This.

The world goes round and round, it never has a perfect ending.

Someting new.

Has it always been like this? Well for the past days or weeks, we've been constant about it. Do you reall think I caused all of this? Do you really believe that it was all my fault? Or did you want to blame it on me just cause you wanted to. Or did you really not mean it and had just said that. Why do you get so frustrated with me, Why do you always think Im not trying hard enough.You know, whenever I see that look on your face when I didnt get it, you have no idea how I feel inside. I felt like I disappointed you, felt like its all my fault. So I guess it wasnt wrong of you to blame it on me or be frustrated with me when i didnt. But you know, before i look at your face, I dont great inside either, but when I see how you react, it hurts me even more. You really think that I didn't give you a tap on purpose? I truly didn't see it. And when I did see it and was about to reach, you already took it back. Thats why, Yes I did look at you, your face.
It is all just my fault, sorry for making you get hurt because ' I didn't try'.
-Oh yeah, whoever said they had a nice gym, your wrong. Damn those slippery floors. But hey, I almost did the splits.

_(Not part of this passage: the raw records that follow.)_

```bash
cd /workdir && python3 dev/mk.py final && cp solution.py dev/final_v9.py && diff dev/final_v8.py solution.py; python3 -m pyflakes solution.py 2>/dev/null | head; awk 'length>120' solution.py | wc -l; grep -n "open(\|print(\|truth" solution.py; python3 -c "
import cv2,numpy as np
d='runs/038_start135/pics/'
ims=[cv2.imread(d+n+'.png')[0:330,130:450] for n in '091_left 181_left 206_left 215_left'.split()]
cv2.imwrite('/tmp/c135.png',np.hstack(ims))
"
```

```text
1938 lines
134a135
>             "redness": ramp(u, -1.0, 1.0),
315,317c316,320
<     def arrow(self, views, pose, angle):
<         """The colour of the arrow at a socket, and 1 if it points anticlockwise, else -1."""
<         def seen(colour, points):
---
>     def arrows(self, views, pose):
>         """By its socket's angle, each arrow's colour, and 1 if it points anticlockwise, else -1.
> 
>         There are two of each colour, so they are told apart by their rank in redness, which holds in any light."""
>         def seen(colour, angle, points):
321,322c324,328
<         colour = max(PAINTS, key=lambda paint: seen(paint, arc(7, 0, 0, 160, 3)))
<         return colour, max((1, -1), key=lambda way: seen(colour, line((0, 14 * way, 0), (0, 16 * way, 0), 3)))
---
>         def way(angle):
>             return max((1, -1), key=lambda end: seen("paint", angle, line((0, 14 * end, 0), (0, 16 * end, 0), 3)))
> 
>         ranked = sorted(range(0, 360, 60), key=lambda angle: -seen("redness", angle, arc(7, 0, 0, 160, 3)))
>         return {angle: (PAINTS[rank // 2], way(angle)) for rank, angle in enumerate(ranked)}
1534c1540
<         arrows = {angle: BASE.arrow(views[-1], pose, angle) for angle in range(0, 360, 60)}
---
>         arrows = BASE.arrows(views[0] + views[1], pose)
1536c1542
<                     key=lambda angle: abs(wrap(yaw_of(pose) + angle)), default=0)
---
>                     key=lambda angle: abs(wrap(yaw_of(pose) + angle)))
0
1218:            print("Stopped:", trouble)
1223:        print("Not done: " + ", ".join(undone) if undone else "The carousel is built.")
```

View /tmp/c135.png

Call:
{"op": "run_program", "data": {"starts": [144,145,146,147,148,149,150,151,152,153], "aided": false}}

Why does everyone want to be a peer? Now Im not sure myself if I still want to be one. Too many people are going for it, and many arent even considering to join because they want to be in the program. They just want to ' skip classes' and all those things. Especially you, why do you want to be one? Just because I am going for it, doesnt mean you do to. We don't have to do all the same things. If we all do make that class, I don' tknow what to do. I probably wouldnt be very comfortable in that class. Why, other people I might be the slightest okay with tehm, but you, im not so sure i can do it.